A new, small, orally available compound has the potential to regulate abnormal calcium levels often seen in patients with hypoparathyroidism, according to preclinical research.
The study, “Development of a Novel Human Parathyroid Hormone Receptor 1 (hPTHR1) Agonist (CH5447240), a Potent and Orally Available Small-Molecule for Treatment of Hypoparathyroidism,” was published in the Journal of Medicinal Chemistry.
Hypoparathyroidism occurs either when the parathyroid gland fails to produce enough parathyroid hormone (PTH) or when tissues, such as in the bone or kidneys are insensitive to PTH.
PTH is important for maintaining blood calcium and phosphate levels. It acts through the parathyroid hormone receptor 1 (PTHR1) found on the surface of cells in tissues such as in the bone or kidneys.
For patients with hypothyroidism, where calcium and phosphate levels are often low, treatment usually involves taking extra calcium and vitamin D supplements. However, long-term vitamin D supplements can have side effects, including impaired renal function.

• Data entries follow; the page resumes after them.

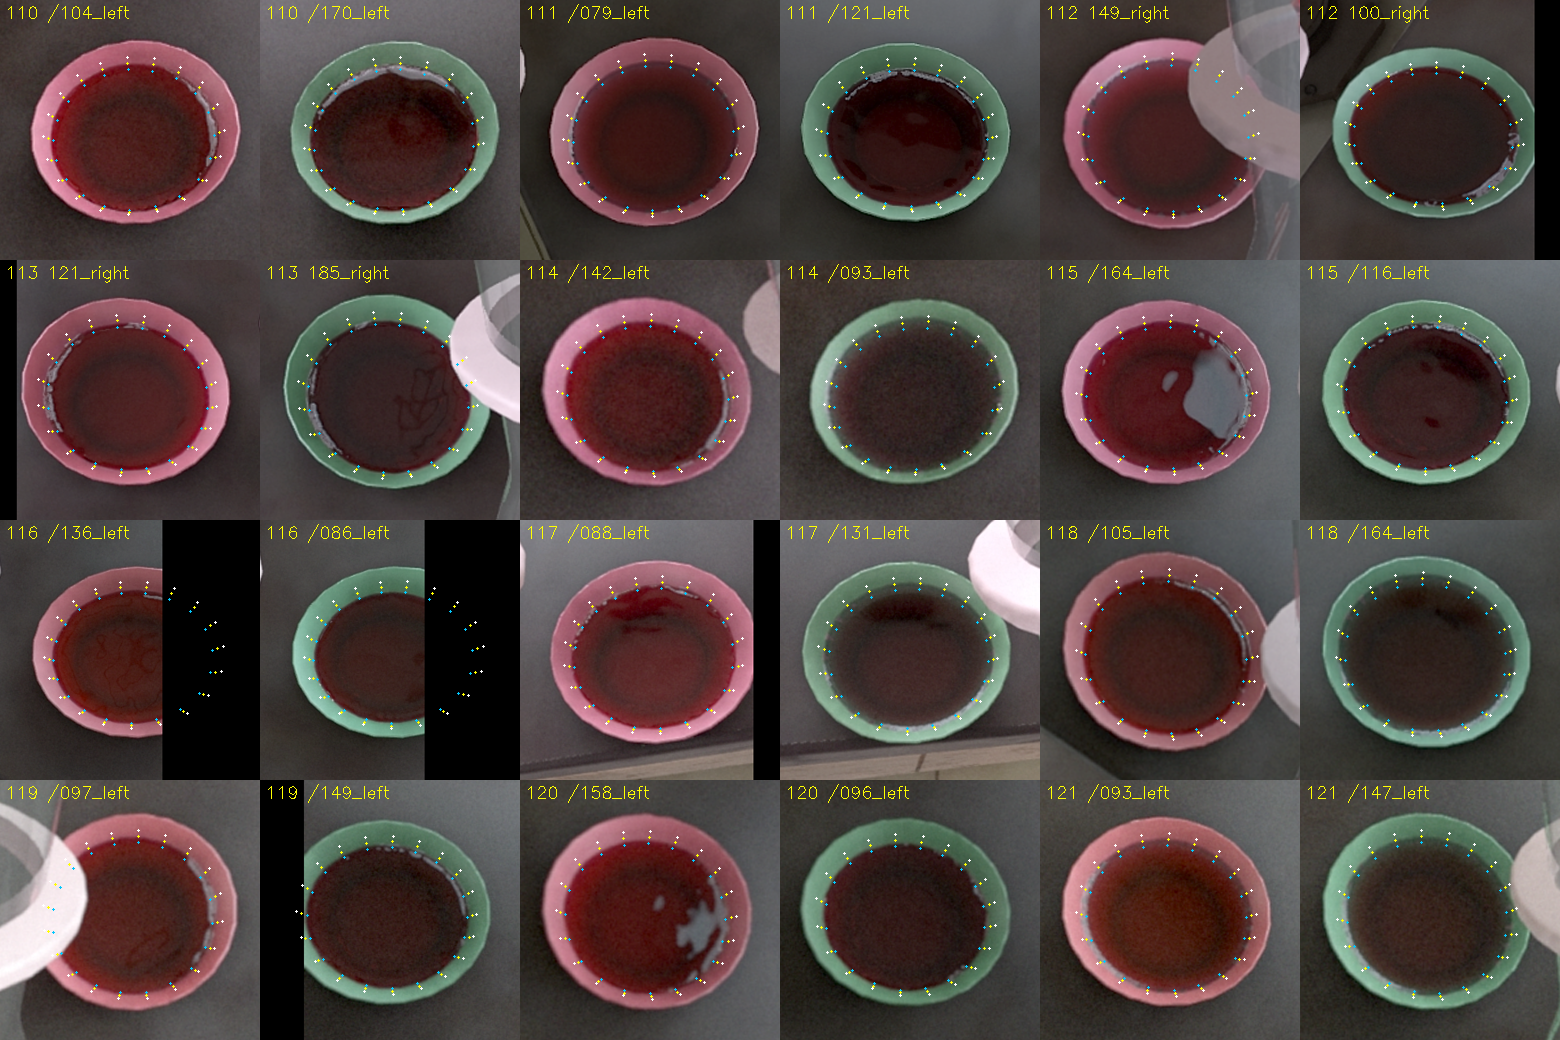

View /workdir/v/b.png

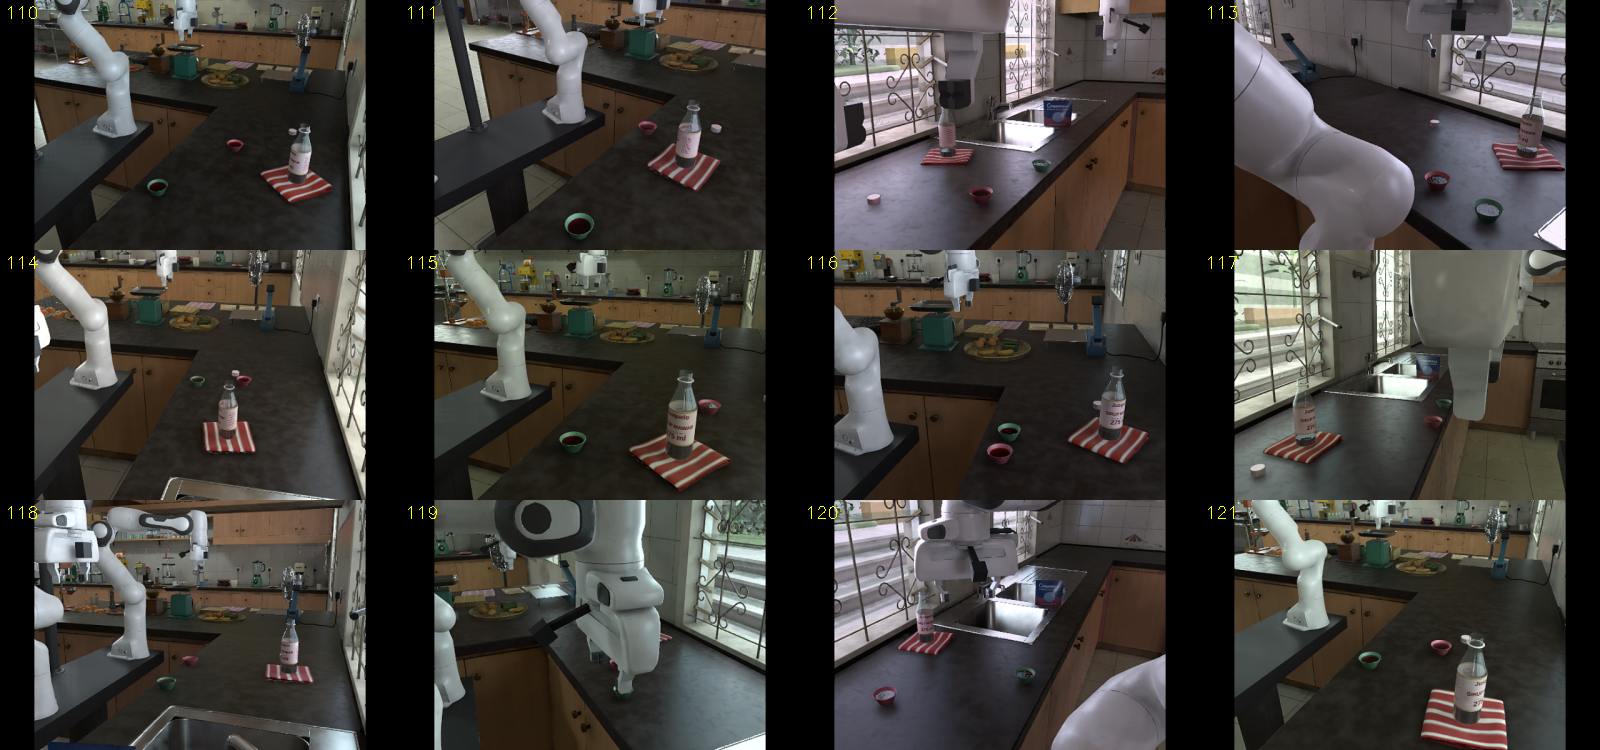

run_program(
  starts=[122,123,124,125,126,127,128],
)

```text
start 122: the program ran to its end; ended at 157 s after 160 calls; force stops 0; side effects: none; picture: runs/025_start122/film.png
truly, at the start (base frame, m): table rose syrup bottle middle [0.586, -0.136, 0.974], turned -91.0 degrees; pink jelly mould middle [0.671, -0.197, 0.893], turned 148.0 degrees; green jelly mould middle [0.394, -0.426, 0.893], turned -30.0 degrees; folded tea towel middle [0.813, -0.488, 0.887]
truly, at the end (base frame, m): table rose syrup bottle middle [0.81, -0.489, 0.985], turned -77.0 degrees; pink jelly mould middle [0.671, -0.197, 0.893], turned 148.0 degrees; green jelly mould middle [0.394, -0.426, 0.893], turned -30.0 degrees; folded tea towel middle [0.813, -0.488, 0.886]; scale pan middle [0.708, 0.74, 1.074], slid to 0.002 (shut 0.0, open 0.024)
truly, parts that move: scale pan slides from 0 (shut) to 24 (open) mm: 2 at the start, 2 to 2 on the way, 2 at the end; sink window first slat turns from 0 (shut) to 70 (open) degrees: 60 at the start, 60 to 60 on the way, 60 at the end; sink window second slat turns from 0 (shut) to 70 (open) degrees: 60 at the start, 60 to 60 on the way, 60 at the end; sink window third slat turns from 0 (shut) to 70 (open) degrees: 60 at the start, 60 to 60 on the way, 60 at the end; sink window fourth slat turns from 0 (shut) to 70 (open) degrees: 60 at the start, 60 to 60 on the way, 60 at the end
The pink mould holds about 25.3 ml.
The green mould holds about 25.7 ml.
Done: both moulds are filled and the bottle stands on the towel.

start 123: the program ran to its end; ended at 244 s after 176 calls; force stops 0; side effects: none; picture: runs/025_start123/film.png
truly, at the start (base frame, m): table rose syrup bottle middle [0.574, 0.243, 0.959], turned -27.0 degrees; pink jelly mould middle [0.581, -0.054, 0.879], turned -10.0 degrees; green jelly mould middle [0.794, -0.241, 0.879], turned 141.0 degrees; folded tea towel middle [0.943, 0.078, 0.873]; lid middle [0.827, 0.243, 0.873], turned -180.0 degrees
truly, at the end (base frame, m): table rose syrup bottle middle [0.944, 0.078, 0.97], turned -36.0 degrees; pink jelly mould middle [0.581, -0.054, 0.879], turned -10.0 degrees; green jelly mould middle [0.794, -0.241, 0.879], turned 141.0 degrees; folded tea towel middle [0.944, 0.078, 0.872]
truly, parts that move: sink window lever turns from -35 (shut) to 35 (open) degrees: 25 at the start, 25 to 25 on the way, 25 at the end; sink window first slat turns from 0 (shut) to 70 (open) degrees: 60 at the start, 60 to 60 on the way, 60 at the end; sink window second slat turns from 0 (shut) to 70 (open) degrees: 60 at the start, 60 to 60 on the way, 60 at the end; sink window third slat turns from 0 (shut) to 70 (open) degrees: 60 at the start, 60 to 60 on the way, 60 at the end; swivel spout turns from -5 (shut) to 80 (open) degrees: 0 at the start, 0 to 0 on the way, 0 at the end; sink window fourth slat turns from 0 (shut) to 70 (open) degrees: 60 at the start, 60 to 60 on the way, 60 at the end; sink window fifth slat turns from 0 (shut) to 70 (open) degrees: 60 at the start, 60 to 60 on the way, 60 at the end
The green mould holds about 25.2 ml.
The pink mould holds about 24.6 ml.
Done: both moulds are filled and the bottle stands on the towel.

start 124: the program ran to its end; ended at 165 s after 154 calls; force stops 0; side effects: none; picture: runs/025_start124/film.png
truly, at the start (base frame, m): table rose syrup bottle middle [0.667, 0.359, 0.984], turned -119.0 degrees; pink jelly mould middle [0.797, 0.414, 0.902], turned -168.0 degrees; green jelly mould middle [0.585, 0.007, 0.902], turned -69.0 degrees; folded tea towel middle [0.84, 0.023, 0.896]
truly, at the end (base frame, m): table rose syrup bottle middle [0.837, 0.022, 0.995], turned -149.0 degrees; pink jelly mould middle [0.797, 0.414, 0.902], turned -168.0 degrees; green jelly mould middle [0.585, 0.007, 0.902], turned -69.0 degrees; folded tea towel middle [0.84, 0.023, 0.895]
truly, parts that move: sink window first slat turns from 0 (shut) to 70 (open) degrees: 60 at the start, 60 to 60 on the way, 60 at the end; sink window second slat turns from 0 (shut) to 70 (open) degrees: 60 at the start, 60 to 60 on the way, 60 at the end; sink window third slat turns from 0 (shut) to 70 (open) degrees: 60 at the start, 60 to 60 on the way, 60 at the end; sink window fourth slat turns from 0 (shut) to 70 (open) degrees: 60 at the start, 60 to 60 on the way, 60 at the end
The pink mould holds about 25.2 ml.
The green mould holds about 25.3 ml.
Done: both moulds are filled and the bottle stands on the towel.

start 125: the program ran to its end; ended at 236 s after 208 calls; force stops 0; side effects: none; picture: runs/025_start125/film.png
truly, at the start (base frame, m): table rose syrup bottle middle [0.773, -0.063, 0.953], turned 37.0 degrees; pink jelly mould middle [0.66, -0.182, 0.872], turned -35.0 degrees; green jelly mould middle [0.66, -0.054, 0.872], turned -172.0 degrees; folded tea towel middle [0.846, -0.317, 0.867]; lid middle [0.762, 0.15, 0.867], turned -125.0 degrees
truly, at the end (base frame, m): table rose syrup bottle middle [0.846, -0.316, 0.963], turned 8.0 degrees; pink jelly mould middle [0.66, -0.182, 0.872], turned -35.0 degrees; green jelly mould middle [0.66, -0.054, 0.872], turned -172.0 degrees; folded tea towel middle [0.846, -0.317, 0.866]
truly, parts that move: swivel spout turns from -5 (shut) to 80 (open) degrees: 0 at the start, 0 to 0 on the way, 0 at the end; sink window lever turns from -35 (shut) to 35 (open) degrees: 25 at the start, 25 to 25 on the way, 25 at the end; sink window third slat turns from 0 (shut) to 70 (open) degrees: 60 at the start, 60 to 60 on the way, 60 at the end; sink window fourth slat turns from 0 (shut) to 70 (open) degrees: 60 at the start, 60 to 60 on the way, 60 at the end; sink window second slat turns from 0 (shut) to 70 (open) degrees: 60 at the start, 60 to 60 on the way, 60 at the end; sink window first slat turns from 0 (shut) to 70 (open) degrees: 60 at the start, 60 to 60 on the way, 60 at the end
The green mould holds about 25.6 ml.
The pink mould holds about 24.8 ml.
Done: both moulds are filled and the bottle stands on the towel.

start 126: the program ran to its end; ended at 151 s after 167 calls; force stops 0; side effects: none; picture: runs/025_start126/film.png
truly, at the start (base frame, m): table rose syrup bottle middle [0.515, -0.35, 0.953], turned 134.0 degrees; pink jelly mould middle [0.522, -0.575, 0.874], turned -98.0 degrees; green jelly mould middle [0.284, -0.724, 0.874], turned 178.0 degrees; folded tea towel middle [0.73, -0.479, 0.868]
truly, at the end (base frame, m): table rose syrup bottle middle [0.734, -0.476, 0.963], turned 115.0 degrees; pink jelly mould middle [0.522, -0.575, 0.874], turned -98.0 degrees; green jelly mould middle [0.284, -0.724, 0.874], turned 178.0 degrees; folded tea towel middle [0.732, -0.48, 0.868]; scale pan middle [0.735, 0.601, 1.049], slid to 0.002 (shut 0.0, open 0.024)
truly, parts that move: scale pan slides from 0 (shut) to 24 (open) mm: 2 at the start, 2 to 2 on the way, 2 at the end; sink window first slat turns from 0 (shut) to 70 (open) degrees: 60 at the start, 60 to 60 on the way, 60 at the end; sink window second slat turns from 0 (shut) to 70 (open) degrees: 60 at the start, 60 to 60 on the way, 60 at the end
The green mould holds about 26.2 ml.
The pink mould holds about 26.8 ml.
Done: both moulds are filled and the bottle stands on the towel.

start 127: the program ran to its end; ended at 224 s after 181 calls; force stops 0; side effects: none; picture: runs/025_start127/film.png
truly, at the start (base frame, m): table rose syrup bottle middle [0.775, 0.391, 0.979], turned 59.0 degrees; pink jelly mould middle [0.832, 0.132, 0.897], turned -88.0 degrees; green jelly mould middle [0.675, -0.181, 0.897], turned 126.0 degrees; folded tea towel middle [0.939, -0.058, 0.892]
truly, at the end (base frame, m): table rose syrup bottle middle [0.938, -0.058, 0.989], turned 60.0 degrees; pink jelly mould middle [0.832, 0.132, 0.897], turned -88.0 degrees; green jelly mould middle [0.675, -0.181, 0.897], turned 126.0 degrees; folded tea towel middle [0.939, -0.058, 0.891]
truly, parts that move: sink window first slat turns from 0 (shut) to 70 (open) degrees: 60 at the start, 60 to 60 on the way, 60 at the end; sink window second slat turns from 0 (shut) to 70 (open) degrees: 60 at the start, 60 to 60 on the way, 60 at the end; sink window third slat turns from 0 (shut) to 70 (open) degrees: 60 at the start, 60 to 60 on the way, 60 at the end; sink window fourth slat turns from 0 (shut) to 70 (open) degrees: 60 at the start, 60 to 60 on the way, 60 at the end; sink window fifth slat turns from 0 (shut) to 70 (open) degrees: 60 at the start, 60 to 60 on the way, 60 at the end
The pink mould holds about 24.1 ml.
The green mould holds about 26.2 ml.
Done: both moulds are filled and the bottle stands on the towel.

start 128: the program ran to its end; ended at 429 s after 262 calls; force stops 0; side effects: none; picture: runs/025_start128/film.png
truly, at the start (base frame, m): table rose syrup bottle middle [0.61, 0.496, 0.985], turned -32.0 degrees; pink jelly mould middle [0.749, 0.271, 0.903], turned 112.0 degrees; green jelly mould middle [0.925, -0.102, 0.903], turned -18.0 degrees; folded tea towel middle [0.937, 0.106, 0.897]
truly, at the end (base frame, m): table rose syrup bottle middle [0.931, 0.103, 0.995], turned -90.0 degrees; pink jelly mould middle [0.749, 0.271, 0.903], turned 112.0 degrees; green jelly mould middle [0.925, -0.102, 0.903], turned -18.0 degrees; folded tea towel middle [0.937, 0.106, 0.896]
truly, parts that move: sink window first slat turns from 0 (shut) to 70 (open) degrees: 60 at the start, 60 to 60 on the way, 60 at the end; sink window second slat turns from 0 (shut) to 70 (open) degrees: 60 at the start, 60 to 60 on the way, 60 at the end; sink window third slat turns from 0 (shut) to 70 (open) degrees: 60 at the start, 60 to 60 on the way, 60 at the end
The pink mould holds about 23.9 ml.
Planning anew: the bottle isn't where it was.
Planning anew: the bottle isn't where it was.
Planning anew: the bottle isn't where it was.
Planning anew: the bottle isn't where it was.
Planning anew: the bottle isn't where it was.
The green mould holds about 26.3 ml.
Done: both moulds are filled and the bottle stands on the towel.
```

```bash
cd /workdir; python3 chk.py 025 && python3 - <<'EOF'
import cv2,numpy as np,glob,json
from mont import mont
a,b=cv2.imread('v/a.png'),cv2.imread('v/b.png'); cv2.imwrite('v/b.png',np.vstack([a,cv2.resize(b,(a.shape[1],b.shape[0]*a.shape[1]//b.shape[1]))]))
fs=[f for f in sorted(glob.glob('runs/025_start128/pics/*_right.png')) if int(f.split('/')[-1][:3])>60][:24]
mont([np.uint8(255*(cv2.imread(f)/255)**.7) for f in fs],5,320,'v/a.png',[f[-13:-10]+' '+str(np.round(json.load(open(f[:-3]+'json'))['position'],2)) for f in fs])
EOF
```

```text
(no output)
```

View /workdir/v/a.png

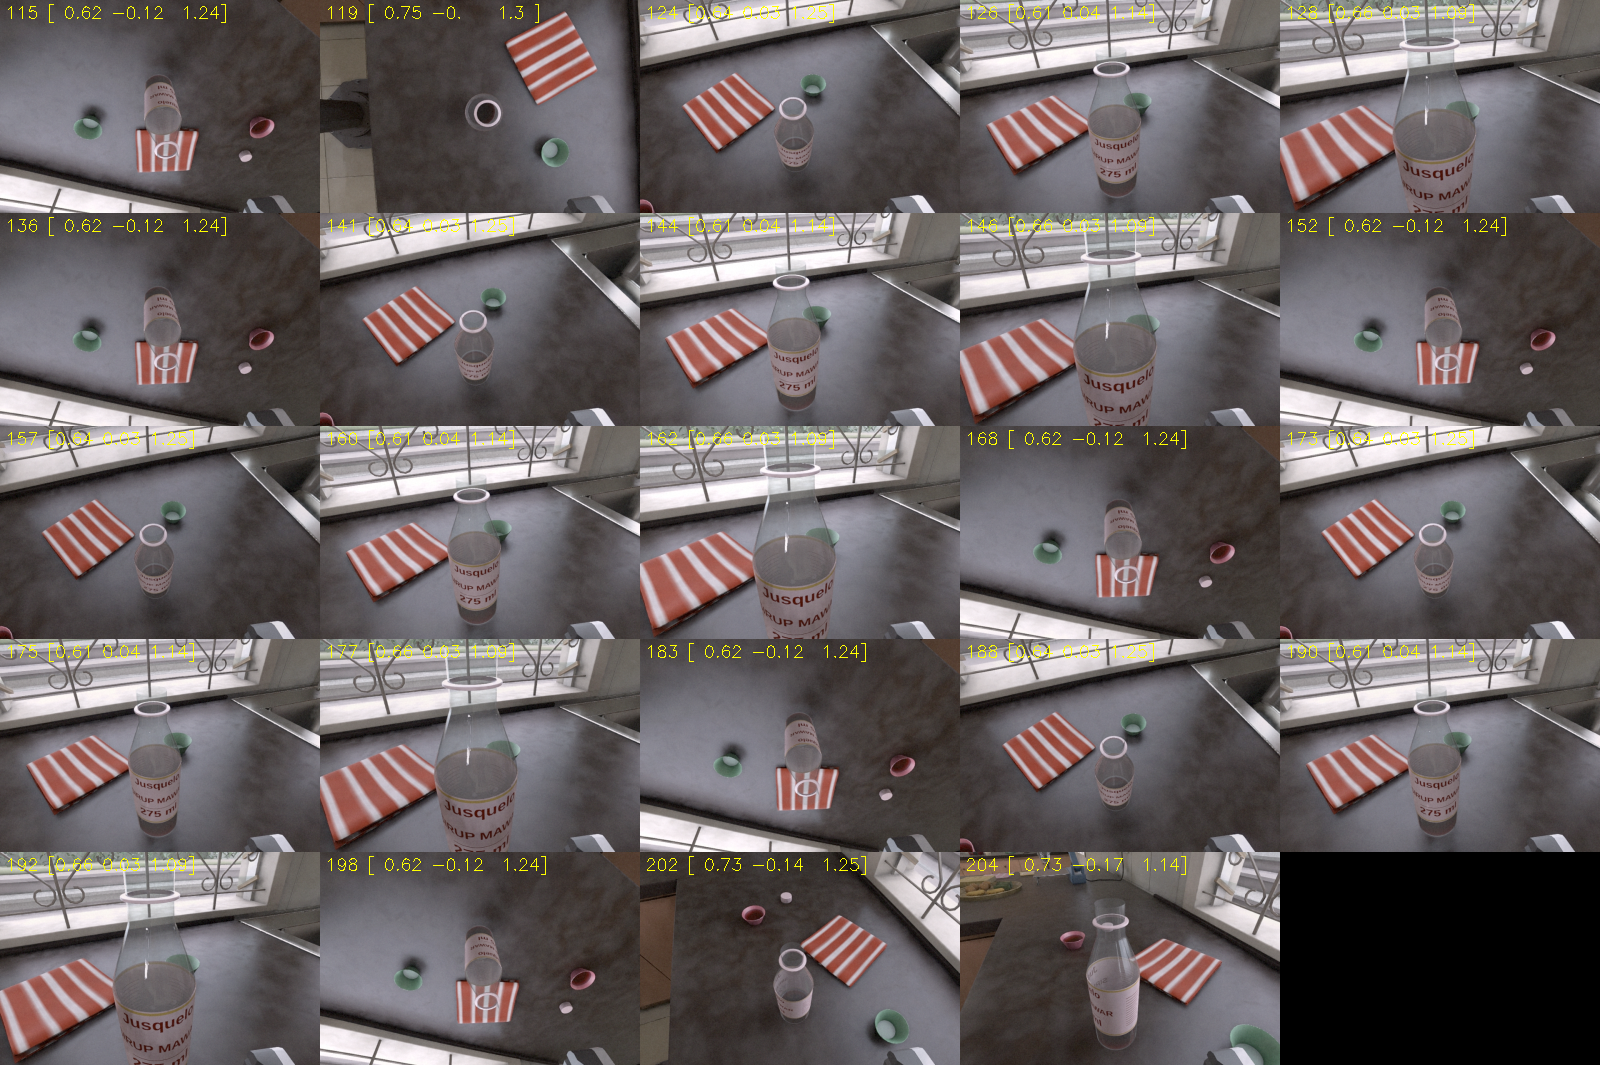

Another treatment approach, recombinant PTH, can help maintain blood calcium levels without the potentially dangerous side effects associated with vitamin D, but it requires subcutaneous injections that make it an invasive treatment approach. Therefore, an orally available option is needed.
Orally available small-molecule PTHR1 agonists will activate the PTHR1 receptor, making it more sensitive to PTH and better able to regulate calcium levels.
Researchers conducted what is known as high-throughput screening, in which scientists looked at more than a million compounds in the laboratory and their capacity to activate the PTHR1 receptor.
One compound, in particular, was able to increase the activity of a specific enzyme called cAMP, which occurs upon specific PTHR1 activation.
To optimize the compound and improve its chemical and biochemical properties, researchers changed its chemical structure. Then, they evaluated how these changes affected the biochemical function of the compound, which was named CH5447240, or compound 14l.
Finally, CH5447240’s pharmacokinetics — how a drug affects an organism until it is expelled — were studied in female rats. When orally delivered, the compound was seen to be active and to increase calcium levels for longer periods compared to subcutaneous administration.
In a rat model of hypoparathyroidism in which calcium levels are low, oral treatment with CH5447240 increased serum calcium levels in a dose-dependent manner.
Although further drug optimization is required to minimize possible side effects, the authors believe that this compound is “a candidate drug for patients with hypoparathyroidism, and being orally available, was thought to have great benefit for patients who have to take drugs over a long period.”